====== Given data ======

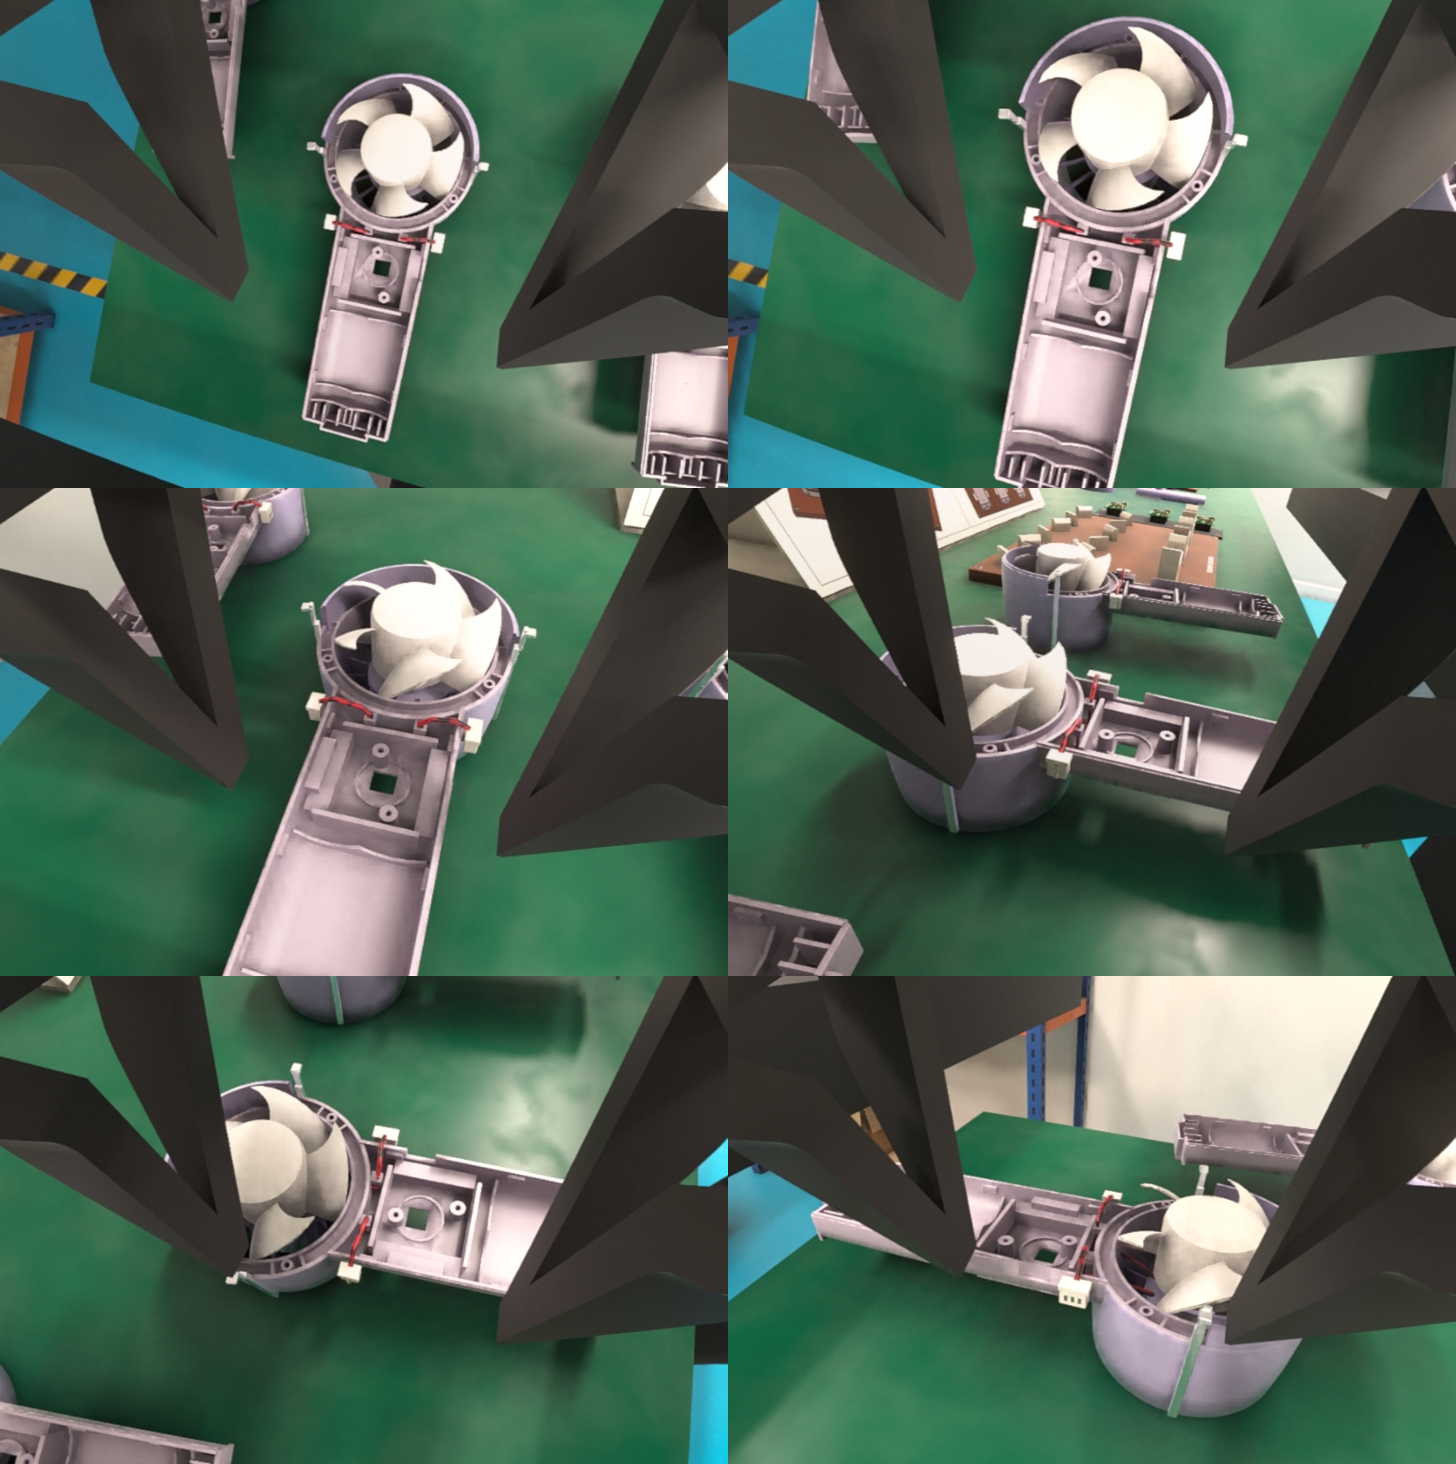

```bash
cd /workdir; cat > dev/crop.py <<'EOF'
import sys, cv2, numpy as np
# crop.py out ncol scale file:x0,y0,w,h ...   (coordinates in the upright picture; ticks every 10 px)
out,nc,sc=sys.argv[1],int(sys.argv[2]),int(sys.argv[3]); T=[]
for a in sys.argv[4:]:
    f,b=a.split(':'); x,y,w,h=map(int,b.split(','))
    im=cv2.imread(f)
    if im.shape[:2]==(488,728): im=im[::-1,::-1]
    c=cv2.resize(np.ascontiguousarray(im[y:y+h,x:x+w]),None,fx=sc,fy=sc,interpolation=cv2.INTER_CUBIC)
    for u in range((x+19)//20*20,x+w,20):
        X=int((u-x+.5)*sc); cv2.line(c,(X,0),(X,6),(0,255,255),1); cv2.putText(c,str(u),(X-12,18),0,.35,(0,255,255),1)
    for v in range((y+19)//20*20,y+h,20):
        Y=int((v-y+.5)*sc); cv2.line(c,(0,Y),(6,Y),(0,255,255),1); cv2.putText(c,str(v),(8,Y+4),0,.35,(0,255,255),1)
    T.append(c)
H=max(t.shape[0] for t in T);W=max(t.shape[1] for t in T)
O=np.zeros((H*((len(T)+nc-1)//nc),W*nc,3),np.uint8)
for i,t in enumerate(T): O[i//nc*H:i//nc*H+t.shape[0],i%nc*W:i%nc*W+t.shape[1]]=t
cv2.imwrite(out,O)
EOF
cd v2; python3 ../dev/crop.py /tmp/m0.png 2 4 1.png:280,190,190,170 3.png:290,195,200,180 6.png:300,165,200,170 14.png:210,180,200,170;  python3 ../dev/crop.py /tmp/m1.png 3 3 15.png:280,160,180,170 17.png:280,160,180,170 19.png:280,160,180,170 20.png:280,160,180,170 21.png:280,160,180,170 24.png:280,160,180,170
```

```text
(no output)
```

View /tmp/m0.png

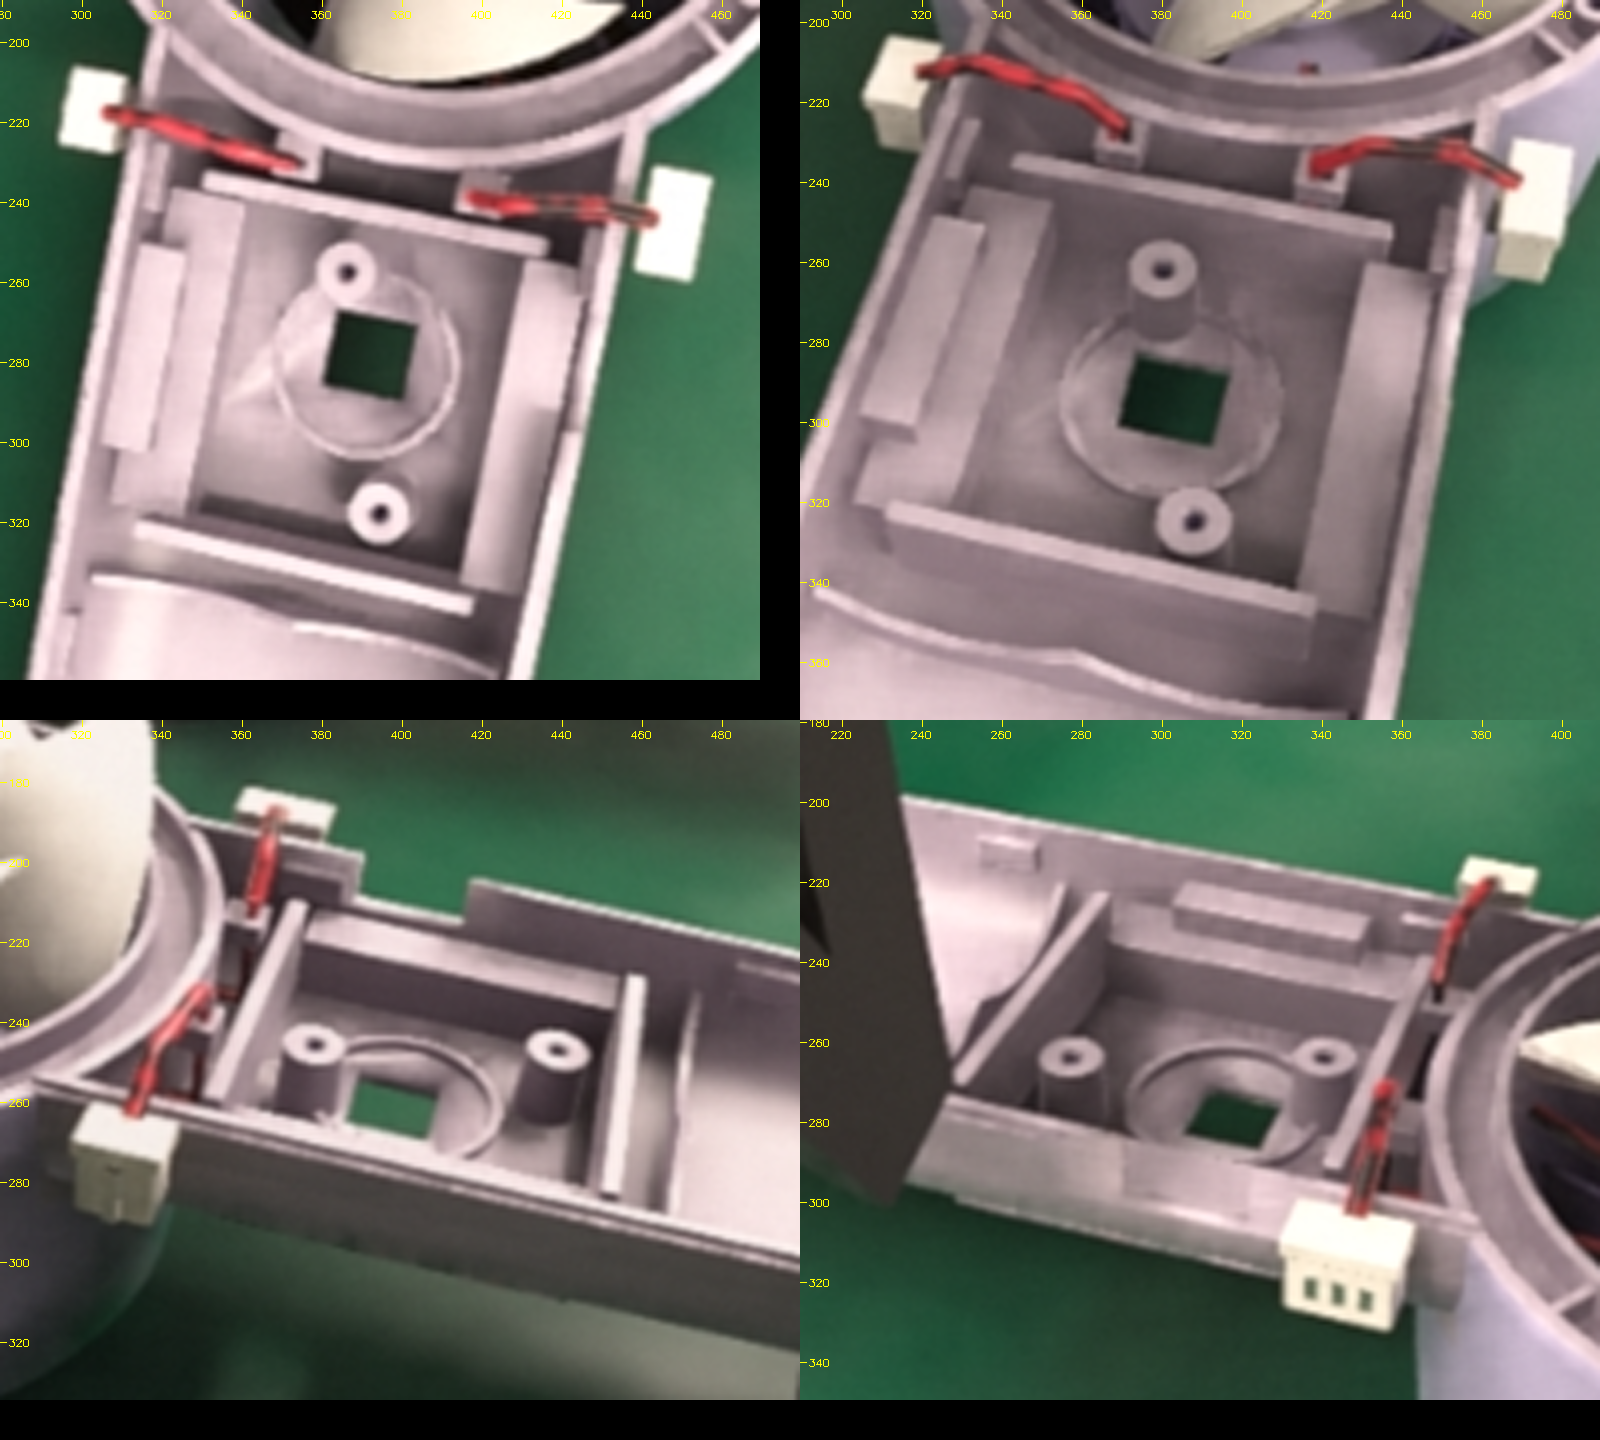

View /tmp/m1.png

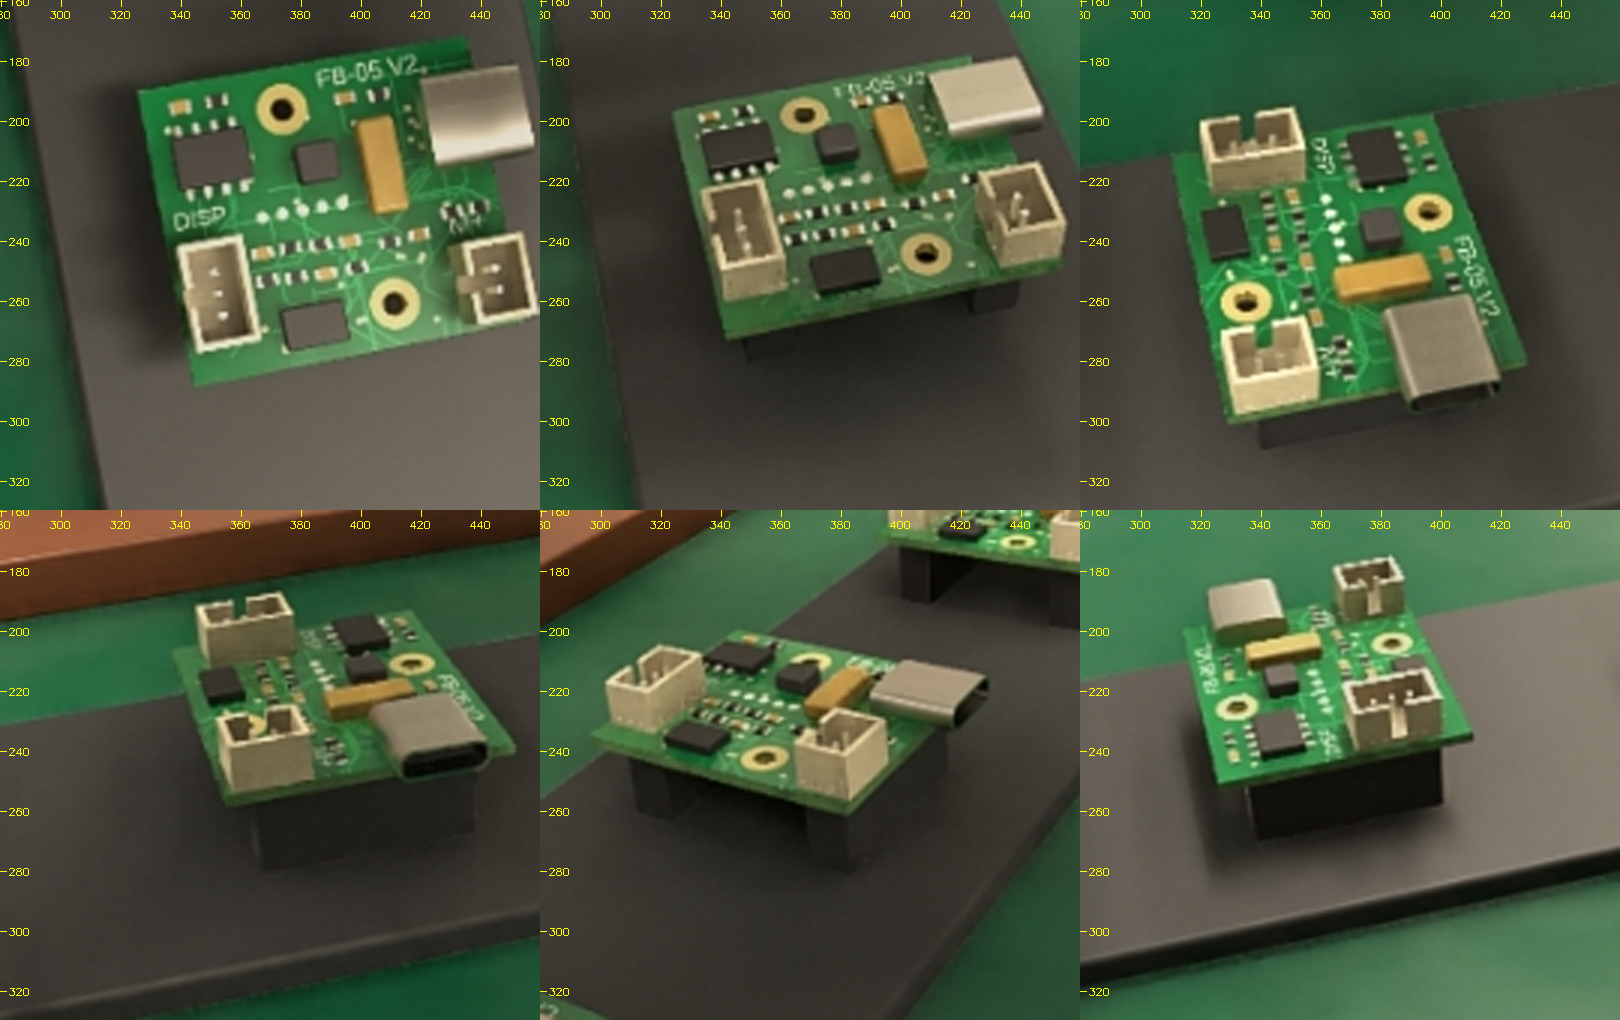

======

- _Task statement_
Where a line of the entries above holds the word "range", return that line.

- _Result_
    for u in range((x+19)//20*20,x+w,20):
    for v in range((y+19)//20*20,y+h,20):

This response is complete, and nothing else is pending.